Rupture models and their effects in estimating stress drops

A model proposed by Brune (1970) is widely used for stress drop analyses. The model assumes the rupture on a circular fault happens instantly, that is, the rupture speed is infinity. It is an excellent and simple model, but it neglects a fundamental concept of the continuum mechanics that the rupture speed does not exceed the P-wave velocity. This is why we used a model of Madariaga (1976) in estimating stress drops.

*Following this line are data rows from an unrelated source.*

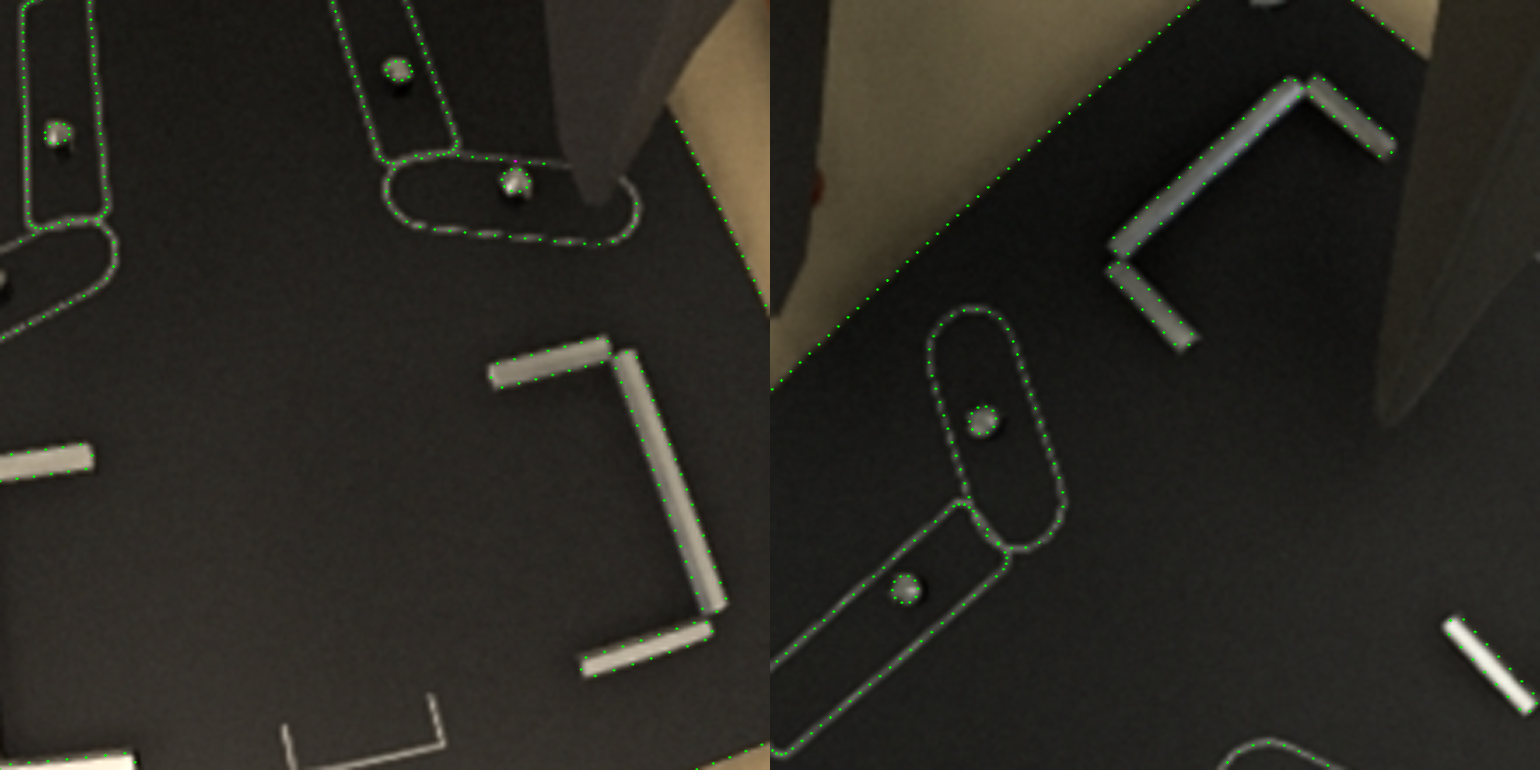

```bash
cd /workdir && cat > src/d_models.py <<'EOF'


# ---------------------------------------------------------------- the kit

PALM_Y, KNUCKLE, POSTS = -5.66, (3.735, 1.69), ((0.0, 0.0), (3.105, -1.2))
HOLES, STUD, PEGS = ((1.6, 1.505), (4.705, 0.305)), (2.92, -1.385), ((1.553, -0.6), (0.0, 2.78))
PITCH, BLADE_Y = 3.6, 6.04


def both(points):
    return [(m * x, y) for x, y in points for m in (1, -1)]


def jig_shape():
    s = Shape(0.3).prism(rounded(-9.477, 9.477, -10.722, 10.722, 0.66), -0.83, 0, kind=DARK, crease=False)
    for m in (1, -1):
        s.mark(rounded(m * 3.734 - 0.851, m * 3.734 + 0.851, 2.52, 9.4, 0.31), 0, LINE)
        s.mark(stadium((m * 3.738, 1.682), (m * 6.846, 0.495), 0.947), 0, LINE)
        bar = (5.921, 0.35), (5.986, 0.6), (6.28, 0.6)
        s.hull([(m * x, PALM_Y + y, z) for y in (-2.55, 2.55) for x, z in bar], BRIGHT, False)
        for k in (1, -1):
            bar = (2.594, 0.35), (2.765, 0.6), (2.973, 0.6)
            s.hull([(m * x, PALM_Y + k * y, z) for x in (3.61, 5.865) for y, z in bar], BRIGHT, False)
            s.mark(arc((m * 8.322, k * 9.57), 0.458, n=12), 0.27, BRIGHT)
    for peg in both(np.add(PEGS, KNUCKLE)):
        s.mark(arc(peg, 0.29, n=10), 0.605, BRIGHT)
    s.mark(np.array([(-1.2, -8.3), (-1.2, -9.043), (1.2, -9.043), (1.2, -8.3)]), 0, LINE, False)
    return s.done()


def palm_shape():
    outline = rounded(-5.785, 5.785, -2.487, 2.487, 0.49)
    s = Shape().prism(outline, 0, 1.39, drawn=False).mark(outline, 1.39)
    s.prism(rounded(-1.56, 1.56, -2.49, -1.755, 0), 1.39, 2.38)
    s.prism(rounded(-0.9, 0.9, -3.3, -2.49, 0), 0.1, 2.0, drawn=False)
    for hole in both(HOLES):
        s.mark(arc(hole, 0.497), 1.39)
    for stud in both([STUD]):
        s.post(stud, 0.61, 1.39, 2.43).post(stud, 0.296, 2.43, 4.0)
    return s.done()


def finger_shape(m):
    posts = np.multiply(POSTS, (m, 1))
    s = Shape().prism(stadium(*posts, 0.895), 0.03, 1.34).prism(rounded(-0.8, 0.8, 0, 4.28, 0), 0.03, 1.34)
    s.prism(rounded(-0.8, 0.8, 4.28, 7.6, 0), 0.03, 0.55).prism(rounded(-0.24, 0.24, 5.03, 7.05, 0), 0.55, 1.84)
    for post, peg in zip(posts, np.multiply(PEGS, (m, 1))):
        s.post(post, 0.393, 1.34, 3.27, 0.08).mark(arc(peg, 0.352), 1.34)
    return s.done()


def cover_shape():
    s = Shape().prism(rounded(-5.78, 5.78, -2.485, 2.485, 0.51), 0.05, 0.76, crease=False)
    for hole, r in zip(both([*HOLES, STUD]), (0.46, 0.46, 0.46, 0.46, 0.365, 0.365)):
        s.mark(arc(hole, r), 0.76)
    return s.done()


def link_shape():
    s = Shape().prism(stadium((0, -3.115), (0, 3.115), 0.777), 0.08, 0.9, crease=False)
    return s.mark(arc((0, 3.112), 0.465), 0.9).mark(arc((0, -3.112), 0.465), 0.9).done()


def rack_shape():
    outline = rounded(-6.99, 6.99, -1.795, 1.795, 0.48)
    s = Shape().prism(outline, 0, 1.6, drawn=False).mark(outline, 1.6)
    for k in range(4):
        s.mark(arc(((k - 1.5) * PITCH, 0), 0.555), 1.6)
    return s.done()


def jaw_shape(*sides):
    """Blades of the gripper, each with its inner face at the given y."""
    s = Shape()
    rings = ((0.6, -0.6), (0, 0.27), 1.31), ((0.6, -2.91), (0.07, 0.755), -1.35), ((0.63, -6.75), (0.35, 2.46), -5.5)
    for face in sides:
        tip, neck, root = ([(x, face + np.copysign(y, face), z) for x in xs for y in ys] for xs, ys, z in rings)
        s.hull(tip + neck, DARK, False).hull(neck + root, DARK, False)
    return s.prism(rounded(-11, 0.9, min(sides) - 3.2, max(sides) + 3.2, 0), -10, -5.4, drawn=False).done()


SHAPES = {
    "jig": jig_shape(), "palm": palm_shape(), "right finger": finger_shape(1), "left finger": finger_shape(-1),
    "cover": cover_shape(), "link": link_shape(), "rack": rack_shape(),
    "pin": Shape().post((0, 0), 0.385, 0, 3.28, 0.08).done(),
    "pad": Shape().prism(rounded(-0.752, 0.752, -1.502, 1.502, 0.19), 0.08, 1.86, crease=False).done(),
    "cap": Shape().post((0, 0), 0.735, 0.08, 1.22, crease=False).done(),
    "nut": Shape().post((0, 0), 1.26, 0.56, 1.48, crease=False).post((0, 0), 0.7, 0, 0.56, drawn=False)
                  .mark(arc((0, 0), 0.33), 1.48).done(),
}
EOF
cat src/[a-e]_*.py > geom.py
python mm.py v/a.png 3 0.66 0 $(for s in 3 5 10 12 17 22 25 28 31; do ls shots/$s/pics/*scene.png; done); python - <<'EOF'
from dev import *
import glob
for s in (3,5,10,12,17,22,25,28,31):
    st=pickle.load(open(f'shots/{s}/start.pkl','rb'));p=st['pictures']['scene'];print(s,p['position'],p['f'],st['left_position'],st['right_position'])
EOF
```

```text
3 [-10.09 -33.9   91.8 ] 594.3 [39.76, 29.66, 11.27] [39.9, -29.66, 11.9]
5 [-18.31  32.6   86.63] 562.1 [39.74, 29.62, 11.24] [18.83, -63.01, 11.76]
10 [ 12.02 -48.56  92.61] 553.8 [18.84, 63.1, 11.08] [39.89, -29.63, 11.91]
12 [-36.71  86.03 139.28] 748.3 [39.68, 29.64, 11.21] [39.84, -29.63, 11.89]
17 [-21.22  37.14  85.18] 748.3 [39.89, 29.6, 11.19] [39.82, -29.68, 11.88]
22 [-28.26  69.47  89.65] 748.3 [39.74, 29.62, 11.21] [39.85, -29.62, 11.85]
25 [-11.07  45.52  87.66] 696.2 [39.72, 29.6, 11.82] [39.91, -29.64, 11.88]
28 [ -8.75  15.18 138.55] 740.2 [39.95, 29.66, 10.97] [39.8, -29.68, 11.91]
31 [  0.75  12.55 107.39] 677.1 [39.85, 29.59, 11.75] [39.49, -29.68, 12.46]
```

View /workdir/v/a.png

Please note that the absolute values of stress drop derived from the model of Madariaga (1976) become 5.6 times larger than the values estimated by the model of Brune (1970). This is why values of stress drop in the present study are 5–10 times higher than those in other studies on stress drop.

Conclusion

We summarize our conclusion as follows.

  1. 1.

    Areas with a high stress drop are located at edges of a large coseismic slip with a high gradient in displacement during the 2011 Tohoku earthquake.

  2. 2.

    The areas with a high stress drop showed temporal change on values of stress drop after the 2011 Tohoku earthquake.

  3. 3.

    The fact (2) may indicate a gradual weakening of the shear strength due to the stress concentration associated with the coseismic slip during the 2011 Tohoku earthquake (Ohnaka and Shen 1999).

  4. 4.

    Temporal change in stress drop likely to reflect the change in the shear strength. As the dynamic stress level depends on the slip velocity (Di Toro et al. 2011), our results can hardly be explained as the change in the dynamic stress level.

Our results suggest that the frictional properties on a subducting plate interface can be monitored by stress drops of small earthquakes, as pointed out by some previous studies including Yamada et al. (2017), which provides important information for strong motion estimation due to future large earthquakes.